The callback will be called with an error if there is one. Certain
errors are handled for you:
* Windows: `EBUSY` and `ENOTEMPTY` - rimraf will back off a maximum of
`opts.maxBusyTries` times before giving up, adding 100ms of wait
between each attempt. The default `maxBusyTries` is 3.
* `ENOENT` - If the file doesn't exist, rimraf will return
successfully, since your desired outcome is already the case.
* `EMFILE` - Since `readdir` requires opening a file descriptor, it's
possible to hit `EMFILE` if too many file descriptors are in use.

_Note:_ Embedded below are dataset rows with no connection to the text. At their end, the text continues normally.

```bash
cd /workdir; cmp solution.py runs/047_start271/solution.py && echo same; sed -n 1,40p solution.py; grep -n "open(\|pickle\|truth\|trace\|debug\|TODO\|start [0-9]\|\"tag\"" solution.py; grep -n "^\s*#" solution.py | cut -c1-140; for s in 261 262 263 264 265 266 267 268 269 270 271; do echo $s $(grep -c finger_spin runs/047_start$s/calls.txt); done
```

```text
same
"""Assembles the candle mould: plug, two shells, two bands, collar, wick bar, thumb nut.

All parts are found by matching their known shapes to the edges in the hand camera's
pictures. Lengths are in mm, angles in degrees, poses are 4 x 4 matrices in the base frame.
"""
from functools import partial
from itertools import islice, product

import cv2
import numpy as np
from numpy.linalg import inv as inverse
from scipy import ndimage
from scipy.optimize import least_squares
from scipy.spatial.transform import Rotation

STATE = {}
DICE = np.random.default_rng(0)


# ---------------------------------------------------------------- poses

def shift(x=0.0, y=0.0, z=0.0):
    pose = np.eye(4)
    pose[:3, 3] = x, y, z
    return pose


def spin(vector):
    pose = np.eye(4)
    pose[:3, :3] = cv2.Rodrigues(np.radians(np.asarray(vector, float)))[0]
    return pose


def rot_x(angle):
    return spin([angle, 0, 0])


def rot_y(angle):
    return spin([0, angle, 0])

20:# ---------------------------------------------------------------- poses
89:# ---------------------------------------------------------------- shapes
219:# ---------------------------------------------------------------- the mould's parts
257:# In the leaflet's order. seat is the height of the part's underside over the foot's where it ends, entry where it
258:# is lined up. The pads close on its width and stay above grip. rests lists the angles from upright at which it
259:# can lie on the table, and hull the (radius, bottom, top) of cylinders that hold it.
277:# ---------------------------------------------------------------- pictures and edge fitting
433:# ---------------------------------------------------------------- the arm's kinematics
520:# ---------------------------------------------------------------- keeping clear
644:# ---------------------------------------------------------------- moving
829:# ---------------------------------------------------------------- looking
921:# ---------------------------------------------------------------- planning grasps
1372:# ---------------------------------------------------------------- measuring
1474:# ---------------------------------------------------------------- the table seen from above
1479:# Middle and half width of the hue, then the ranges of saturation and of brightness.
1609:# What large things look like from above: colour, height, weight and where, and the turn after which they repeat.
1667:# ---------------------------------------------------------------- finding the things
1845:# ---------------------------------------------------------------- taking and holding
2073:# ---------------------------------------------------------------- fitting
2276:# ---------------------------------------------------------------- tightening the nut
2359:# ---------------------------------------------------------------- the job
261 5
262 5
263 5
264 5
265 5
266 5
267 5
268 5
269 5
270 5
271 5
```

In the sync case, there's nothing to be done for this. But in the
async case, rimraf will gradually back off with timeouts up to
`opts.emfileWait` ms, which defaults to 1000.
## rimraf.sync
It can remove stuff synchronously, too. But that's not so good. Use
the async API. It's better.
## CLI
If installed with `npm install rimraf -g` it can be used as a global
command `rimraf <path> [<path> ...]` which is useful for cross platform support.